Children's burial ground, An Cheathrú Mhór, Co. Mayo
Co. Mayo |
Burial Grounds
On the landscape of An Cheathrú Mhór, a townland in County Mayo, lies a children's burial ground, the kind of place that once existed in quiet corners across Ireland and is now only partially remembered.
These sites, known in Irish as cillíní (the singular is cillín), were informal burial places used for unbaptised infants, and sometimes for others considered to exist outside the formal rites of the Catholic Church, including stillborn children, victims of suicide, and strangers whose origins were unknown. Because the Church denied such individuals consecrated ground, families buried them instead in liminal spaces: old ring forts, the edges of fields, shorelines, and ancient or disused ecclesiastical sites. The ground was not sanctioned, but it was chosen with care, often carrying its own quiet gravity.

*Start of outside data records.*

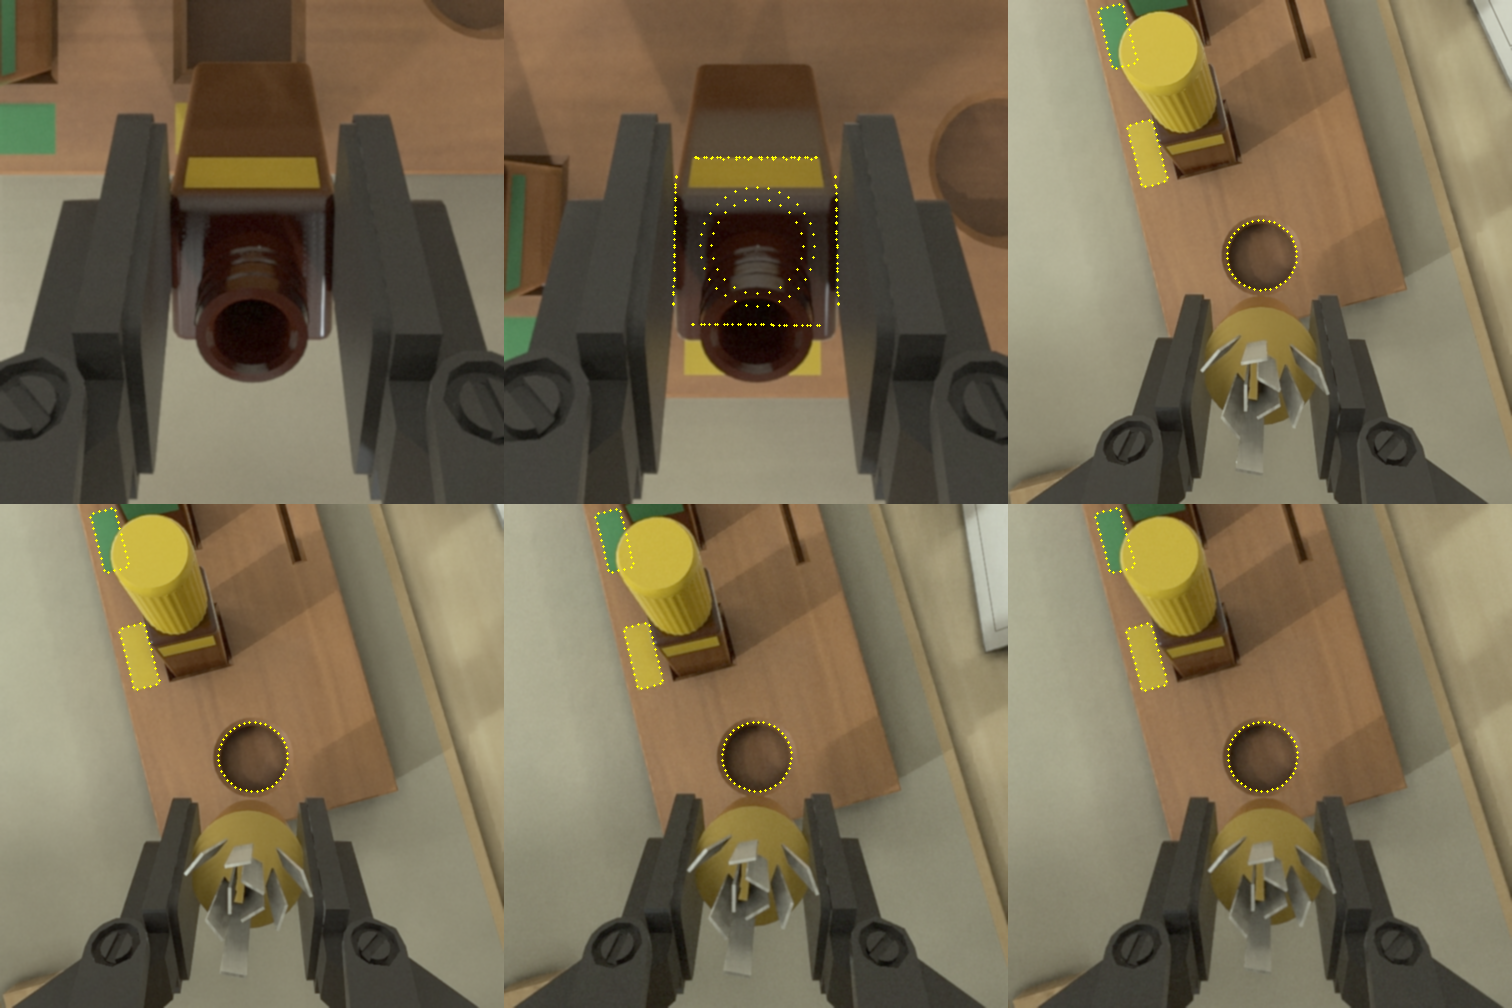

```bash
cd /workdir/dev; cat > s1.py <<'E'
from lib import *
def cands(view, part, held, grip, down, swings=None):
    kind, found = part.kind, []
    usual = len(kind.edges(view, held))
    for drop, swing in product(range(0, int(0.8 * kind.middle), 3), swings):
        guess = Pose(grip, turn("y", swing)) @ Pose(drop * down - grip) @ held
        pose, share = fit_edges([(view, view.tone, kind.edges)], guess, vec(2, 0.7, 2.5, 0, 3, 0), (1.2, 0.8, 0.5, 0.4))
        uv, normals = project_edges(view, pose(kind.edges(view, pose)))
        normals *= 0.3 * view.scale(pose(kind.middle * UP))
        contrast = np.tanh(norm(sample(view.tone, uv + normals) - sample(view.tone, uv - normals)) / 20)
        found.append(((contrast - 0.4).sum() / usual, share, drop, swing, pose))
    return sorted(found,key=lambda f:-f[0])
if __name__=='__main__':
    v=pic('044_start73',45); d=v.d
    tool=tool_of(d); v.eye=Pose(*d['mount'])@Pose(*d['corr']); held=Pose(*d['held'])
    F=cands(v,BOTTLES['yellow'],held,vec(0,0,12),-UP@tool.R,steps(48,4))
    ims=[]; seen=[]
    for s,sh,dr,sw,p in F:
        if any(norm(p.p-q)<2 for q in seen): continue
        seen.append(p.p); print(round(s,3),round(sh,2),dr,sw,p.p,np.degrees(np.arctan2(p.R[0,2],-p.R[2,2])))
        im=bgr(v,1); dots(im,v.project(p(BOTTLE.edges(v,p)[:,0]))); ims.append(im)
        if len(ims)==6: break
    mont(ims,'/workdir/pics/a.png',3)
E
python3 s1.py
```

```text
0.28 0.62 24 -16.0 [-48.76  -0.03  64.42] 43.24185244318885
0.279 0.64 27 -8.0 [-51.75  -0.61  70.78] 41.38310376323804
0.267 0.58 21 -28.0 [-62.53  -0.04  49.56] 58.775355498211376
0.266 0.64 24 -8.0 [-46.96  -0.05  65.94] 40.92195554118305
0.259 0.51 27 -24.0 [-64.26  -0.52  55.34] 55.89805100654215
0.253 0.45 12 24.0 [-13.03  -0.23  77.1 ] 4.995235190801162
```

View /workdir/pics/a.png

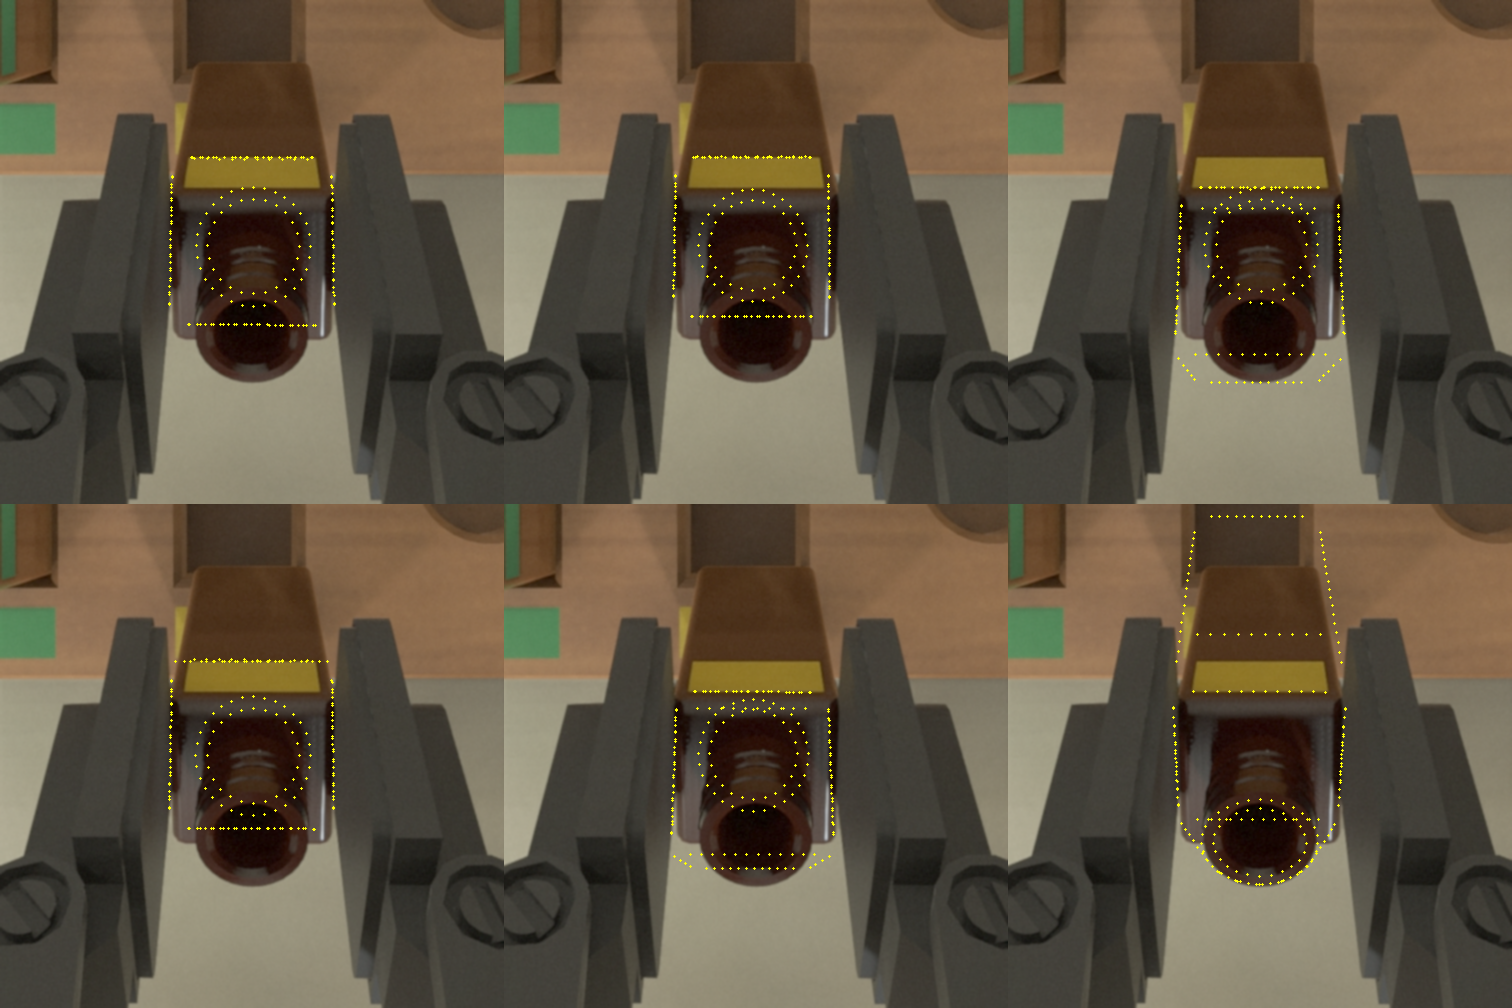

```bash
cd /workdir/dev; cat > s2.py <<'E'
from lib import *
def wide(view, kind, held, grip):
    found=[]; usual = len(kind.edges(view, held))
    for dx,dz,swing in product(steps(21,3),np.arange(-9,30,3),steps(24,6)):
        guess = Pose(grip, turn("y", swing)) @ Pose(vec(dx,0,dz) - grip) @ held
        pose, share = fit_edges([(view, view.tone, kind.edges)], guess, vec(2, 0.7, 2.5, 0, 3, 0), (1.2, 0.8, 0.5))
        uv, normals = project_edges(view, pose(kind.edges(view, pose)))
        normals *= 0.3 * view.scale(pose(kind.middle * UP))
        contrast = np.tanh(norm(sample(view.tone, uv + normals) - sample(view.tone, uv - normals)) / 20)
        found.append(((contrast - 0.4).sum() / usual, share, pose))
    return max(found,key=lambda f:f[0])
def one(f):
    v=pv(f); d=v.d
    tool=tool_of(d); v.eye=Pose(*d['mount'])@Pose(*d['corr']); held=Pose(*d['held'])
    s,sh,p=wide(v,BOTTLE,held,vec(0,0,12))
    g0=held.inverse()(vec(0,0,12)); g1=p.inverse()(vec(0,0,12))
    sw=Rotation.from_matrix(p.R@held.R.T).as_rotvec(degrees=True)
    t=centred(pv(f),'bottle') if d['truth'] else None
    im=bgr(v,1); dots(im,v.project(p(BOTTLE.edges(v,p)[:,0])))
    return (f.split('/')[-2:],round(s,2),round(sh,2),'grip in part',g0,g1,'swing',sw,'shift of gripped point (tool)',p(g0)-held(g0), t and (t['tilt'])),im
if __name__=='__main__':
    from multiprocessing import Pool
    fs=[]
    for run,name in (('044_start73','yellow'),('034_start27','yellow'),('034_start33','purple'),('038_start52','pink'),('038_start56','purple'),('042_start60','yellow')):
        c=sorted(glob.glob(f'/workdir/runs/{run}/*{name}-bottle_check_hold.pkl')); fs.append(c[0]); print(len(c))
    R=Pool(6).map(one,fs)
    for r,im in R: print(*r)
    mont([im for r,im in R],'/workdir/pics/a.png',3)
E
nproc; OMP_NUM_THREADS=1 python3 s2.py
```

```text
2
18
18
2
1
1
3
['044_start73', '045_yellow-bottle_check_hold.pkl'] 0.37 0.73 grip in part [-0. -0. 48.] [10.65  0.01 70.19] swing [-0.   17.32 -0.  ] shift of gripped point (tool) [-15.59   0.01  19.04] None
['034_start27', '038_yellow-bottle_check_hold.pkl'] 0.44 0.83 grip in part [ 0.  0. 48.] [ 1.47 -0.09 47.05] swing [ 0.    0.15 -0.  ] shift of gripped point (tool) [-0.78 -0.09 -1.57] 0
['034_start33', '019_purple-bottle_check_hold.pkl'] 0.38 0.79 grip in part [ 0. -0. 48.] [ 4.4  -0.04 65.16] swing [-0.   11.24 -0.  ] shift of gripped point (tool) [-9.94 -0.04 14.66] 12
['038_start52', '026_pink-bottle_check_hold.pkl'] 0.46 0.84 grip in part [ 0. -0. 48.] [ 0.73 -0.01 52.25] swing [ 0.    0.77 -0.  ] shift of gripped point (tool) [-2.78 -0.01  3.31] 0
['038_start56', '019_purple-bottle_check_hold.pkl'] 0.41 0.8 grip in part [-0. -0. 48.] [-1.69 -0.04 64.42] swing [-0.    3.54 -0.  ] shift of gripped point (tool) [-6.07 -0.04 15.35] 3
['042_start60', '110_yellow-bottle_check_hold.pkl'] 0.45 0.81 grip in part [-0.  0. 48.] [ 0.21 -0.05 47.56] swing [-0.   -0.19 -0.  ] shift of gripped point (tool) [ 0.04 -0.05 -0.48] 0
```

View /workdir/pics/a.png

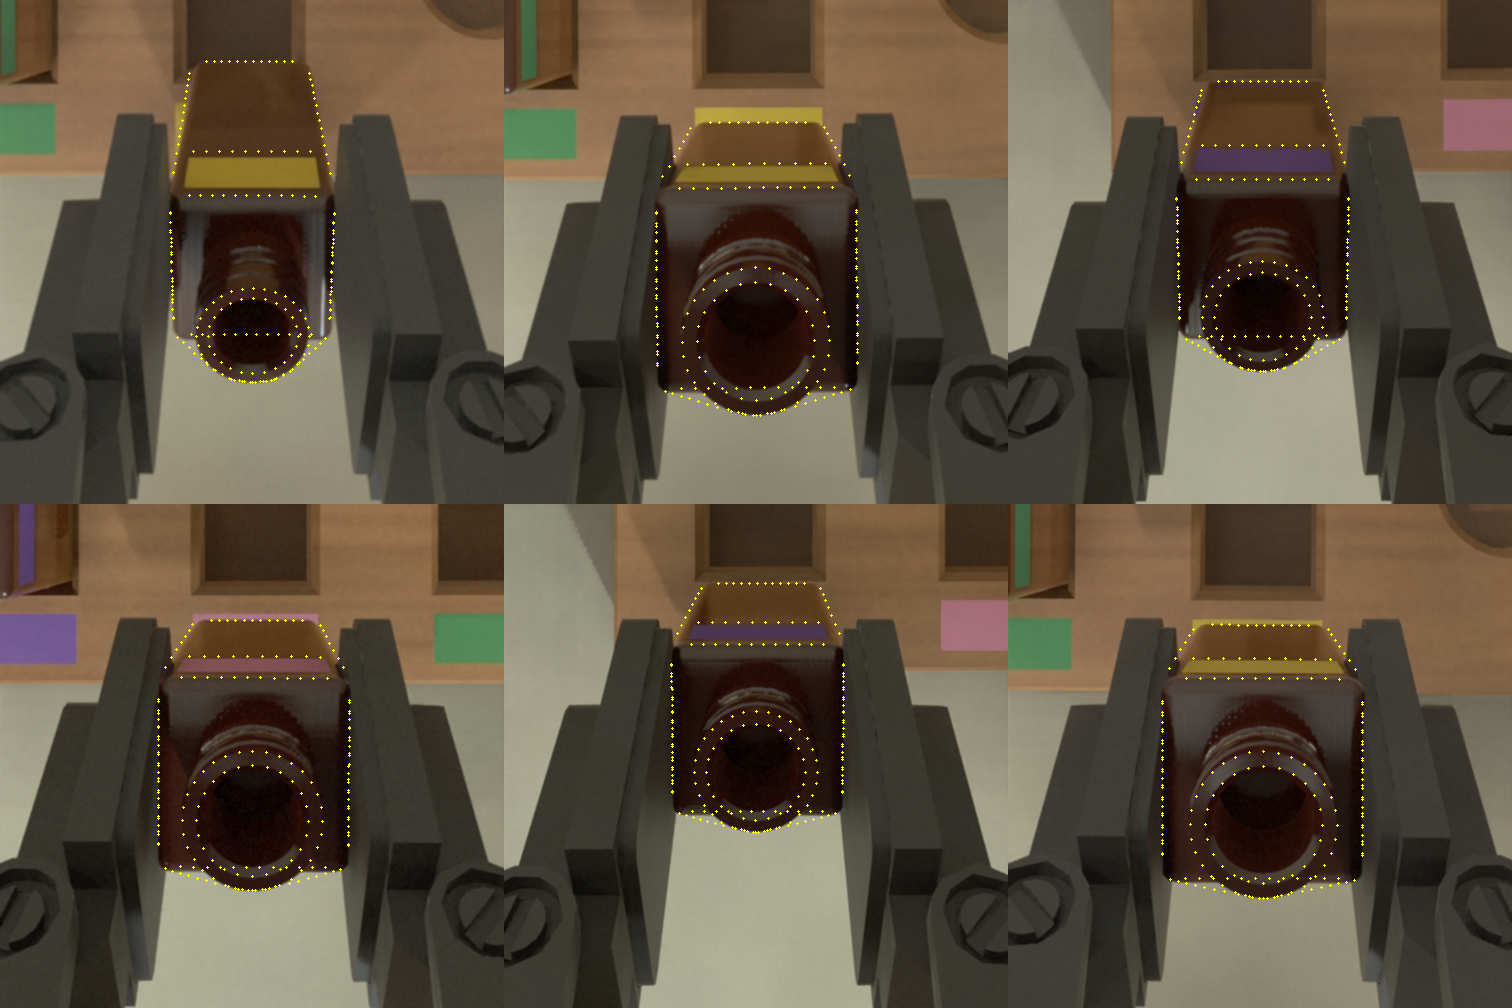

Cillíní were used across Ireland from at least the medieval period and continued well into the twentieth century. The practice reflected a painful intersection of religious doctrine and human grief, with parents finding their own form of sacred space when the official one was closed to them. Many cillíní in Connacht occupy locations with earlier archaeological significance, which may reflect a folk belief that old, pre-Christian ground retained a kind of holiness independent of Church authority. The site at An Cheathrú Mhór is recorded as a monument, placing it within a broader landscape of such burial grounds that are gradually receiving the archaeological and historical attention they long lacked. For much of the twentieth century, cillíní were rarely spoken of openly, their locations passed down in families or quietly forgotten, and only in recent decades has serious effort gone into documenting them as places of social and emotional, as well as archaeological, significance.